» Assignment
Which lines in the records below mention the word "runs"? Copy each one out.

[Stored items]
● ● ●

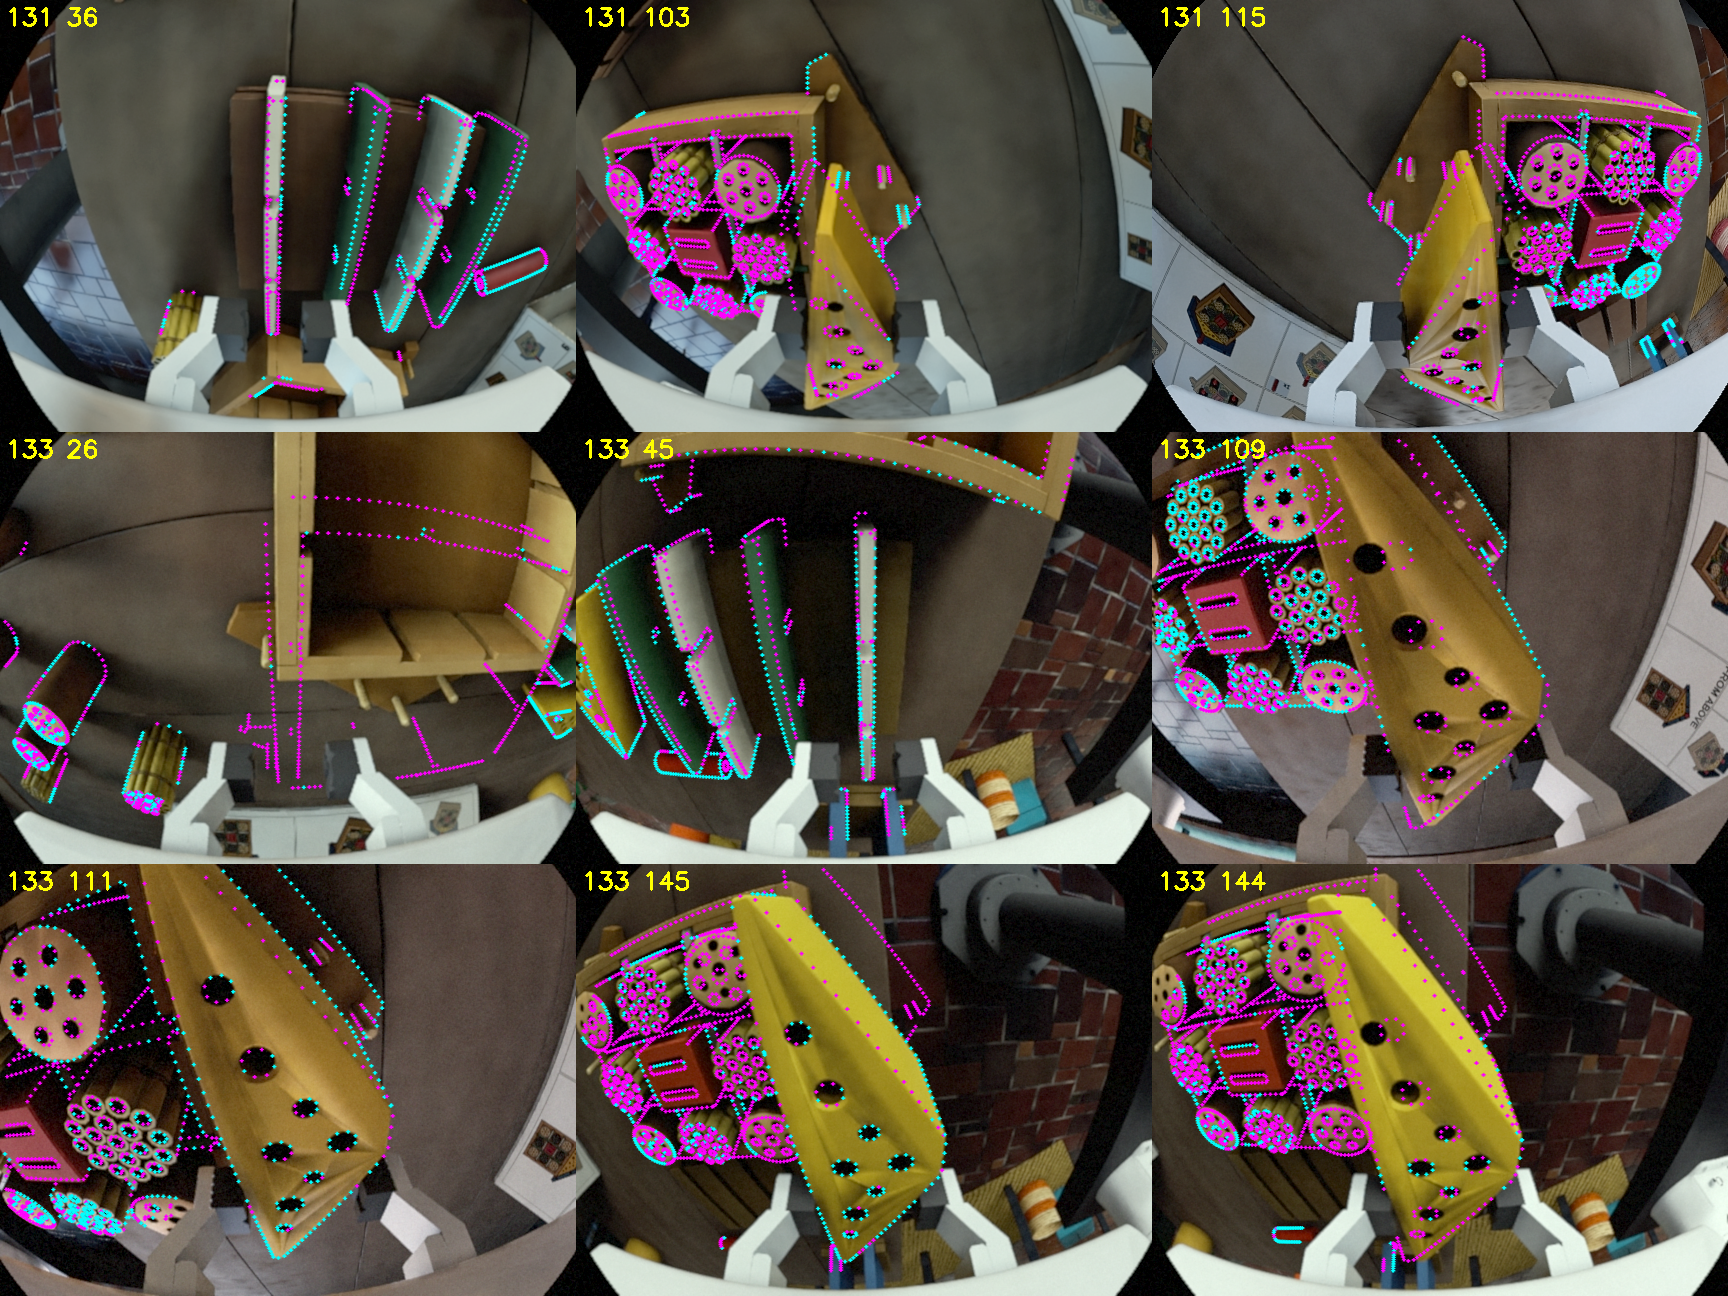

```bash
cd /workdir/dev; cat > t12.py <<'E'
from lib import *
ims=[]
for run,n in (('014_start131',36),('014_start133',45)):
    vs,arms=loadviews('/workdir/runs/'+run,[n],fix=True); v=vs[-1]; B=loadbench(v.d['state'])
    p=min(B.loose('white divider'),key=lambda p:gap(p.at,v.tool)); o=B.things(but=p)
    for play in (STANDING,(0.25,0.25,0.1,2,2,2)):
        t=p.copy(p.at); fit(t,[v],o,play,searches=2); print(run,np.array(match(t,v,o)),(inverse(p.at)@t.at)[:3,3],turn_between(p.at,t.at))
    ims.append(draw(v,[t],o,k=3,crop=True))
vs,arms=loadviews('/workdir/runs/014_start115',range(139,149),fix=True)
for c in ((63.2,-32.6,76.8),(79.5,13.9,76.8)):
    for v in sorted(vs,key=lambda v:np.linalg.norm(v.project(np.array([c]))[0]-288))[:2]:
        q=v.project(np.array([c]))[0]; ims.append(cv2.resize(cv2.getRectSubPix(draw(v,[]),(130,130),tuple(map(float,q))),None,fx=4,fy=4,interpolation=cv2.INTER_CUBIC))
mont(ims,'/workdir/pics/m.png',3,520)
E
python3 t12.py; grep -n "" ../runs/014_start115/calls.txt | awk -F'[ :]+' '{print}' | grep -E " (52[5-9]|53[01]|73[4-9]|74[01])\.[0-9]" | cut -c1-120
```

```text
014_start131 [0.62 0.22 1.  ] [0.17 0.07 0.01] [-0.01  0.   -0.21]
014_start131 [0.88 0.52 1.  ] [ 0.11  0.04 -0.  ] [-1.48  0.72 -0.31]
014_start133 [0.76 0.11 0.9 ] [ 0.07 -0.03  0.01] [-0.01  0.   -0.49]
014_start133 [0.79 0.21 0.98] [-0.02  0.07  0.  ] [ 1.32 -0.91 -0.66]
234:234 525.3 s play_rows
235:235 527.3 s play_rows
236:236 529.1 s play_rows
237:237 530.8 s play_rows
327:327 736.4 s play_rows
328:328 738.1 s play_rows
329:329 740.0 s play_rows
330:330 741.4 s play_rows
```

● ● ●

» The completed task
    vs,arms=loadviews('/workdir/runs/'+run,[n],fix=True); v=vs[-1]; B=loadbench(v.d['state'])
vs,arms=loadviews('/workdir/runs/014_start115',range(139,149),fix=True)
python3 t12.py; grep -n "" ../runs/014_start115/calls.txt | awk -F'[ :]+' '{print}' | grep -E " (52[5-9]|53[01]|73[4-9]|74[01])\.[0-9]" | cut -c1-120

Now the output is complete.